I ran a hand through my newly blackened hair. This body was dark-haired and pale-skinned, with honey brown eyes; around the same age as I had been at my death — fourteen — I had been comfortable just slipping into this body, like a second skin. He had once been a common boy, but I had decided that I wanted him because of a fair resemblance to myself from fifty years earlier. Now, I despised myself, because everytime I looked in the mirror at the ghostly pale face framed by thick obsidian hair and tawny eyes, I remembered Claude. It drove me even more mad. I bordered on insanity, and so, the mirrors in the house were ordered to be covered over or removed altogether. I couldn't stand to look at myself anymore. My face was sickening now.

A knock on the front door roused my interest, and I picked up my teacup and saucer, only to drop it in the entrance hall on my way out. I brought myself to the front door and heaved it open, my heart thumping in my chest. Who could be there? Claude?
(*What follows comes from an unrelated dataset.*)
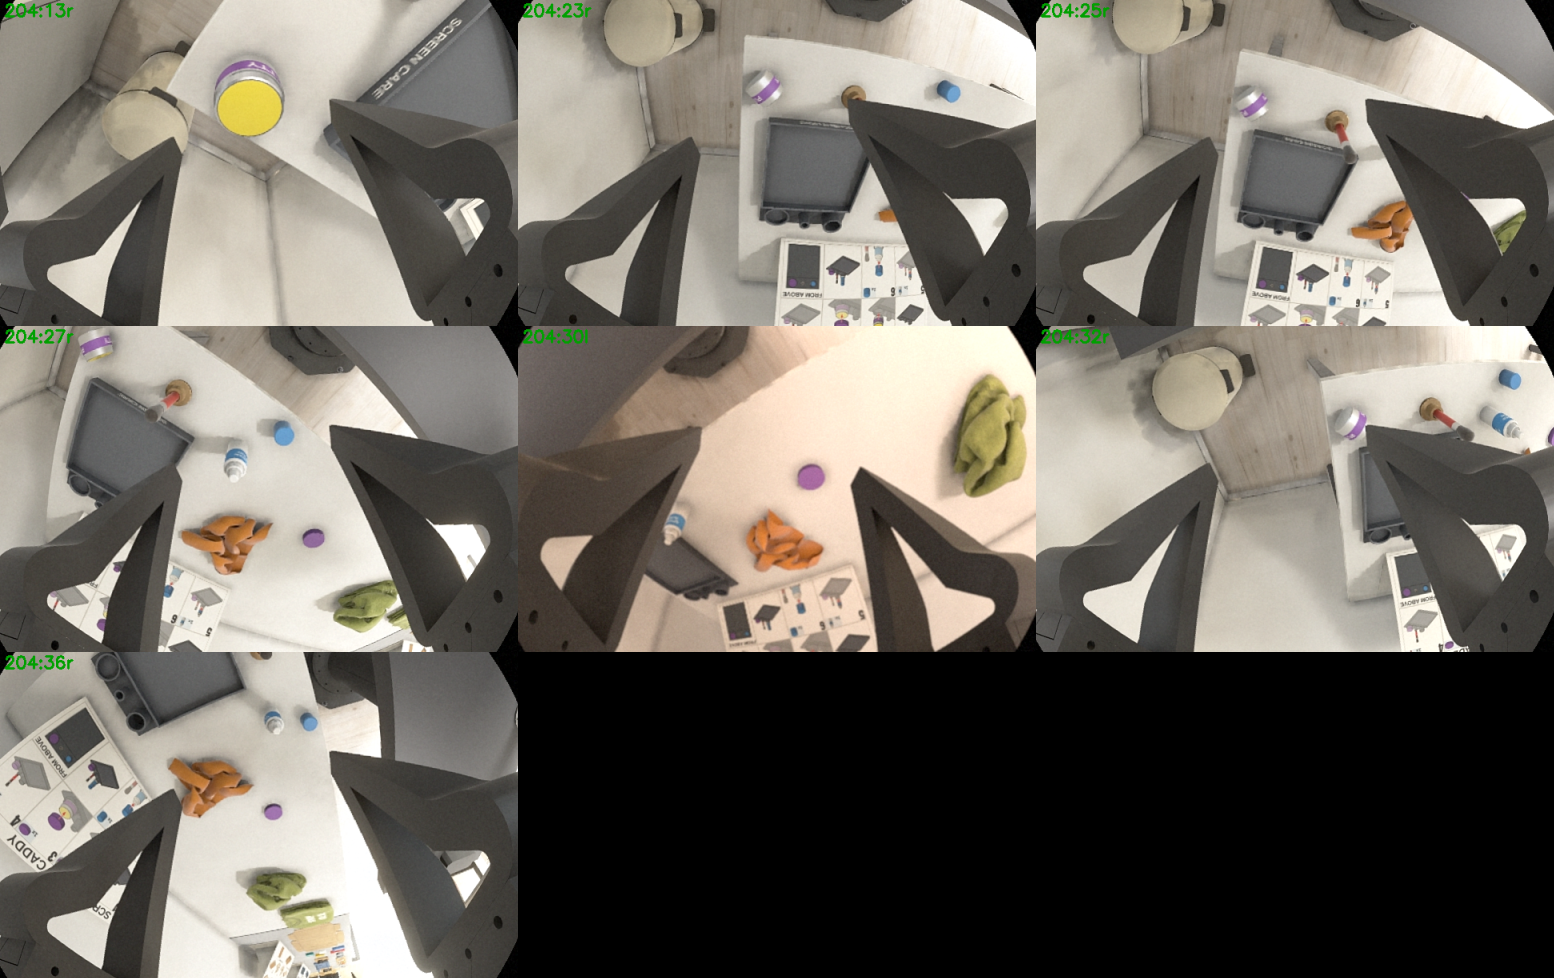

It had to be. And if it were... now that we were both Demons, and equals....

But my heart sank, and I frowned hard at the uninvited guest. "Oh. Ginger. What do you want?" I scowled, remembering him as he sat across from me, mocking my real name, Jim McCain. As if he'd actually come here for whatever reason. The brightness of his red colour scheme made me squint at him, and it occured to me that he might not recognize me as I was before. Or maybe he would. He seemed like he might be that kind of an all-knowing, I-watch-you-as-you-sleep kind of guy, and it made me shudder. But, to disguise this, I turned a little bit and ran my fingers through my hair, brushing it back out of my face, unconciously in a way similar to how Claude had done. Maybe it was because I had spent so much time idolizing him that things like that had become private habits, and eventually I couldn't stop myself from doing it at all, especially with the haircut I wore now. Pieces kept falling into my line of vision, and I couldn't stand it. My hair of all things annoyed me, probably just about as much as the redhead at the door did at this very moment.